As per percentage of those who created electronic presentations, for EU27 and EA12 the averages were 59% and 63.1% for cohort of those aged 16-24 against Ireland’s 36%, earning Ireland 30th rank, ahead of only Bulgaria and Romania. The inter-generational gap for EU27 is 28 percentage points, while for EA12 it was 28.5 percentage points and for Ireland 15 percentage points. Again, we are falling behind and doing so from the weak position to begin with.



In terms of those who have written a computer programme, Ireland’s 16-24 year olds reported 13% of population against EA12 20.5% and EU27 average of 20%. For overall population (16-74 year olds), EA 12 average was 11.6%, EU27 average 10% and Ireland’s 9%. We are ranked 27th in the table in terms 16-24 year olds who have written a computer programme.



In terms of overall score for the younger cohort of 16-24 year olds (summing up percentages for all categories, plus third level CS education proportion multiplied by factor 10), Ireland total score comes in at 321, well below the total score for EA12 (368.5) and EU27 (365). Ireland ranks 28th in the league table in terms of overall computer literacy score, ahead of only Bulgaria, Italy, and Romania. In summing up all ranks, Ireland’s combined rank is 148 against 120 for EA12 and for EU27.

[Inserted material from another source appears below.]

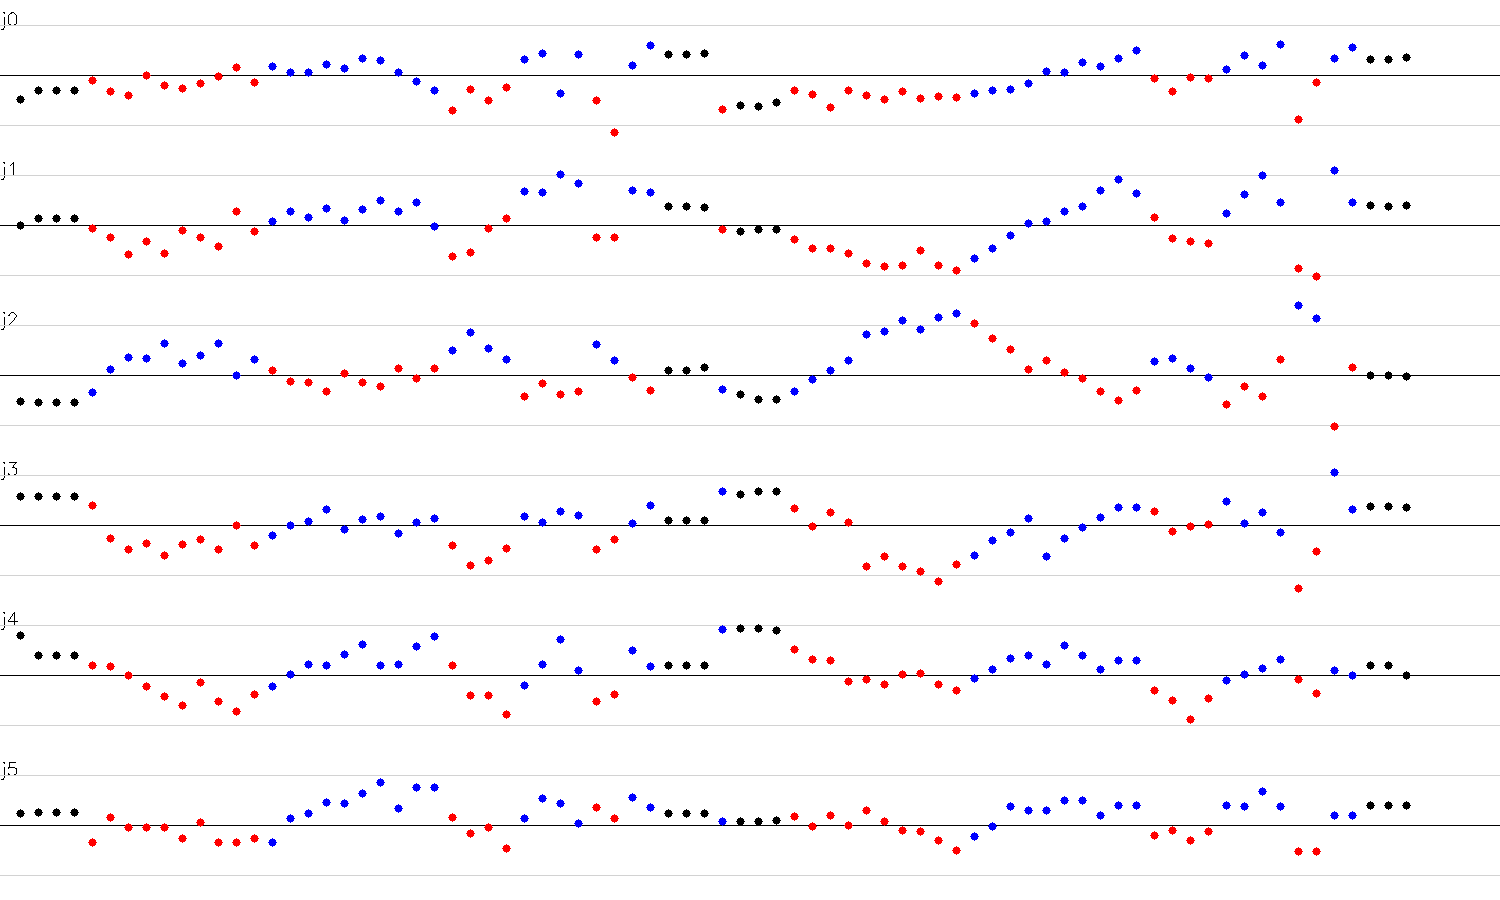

In the last chart above, higher gap signals more advanced skills for the younger cohort compared to general population: Ireland has low rank and low gap, implying that younger cohort skills are advancing at a slower speed than in other countries from already low skills base. In contrast, Finland has relatively low gap combined with high overall rank, implying that Finland's younger cohorts have faster than in Ireland rate of growth in skills compared to much higher overall level of skills already in place for the general population. Slovenia and Latvia are examples of countries where skills are relatively high for the younger cohorts compared to other countries and are growing fast compared to older cohorts.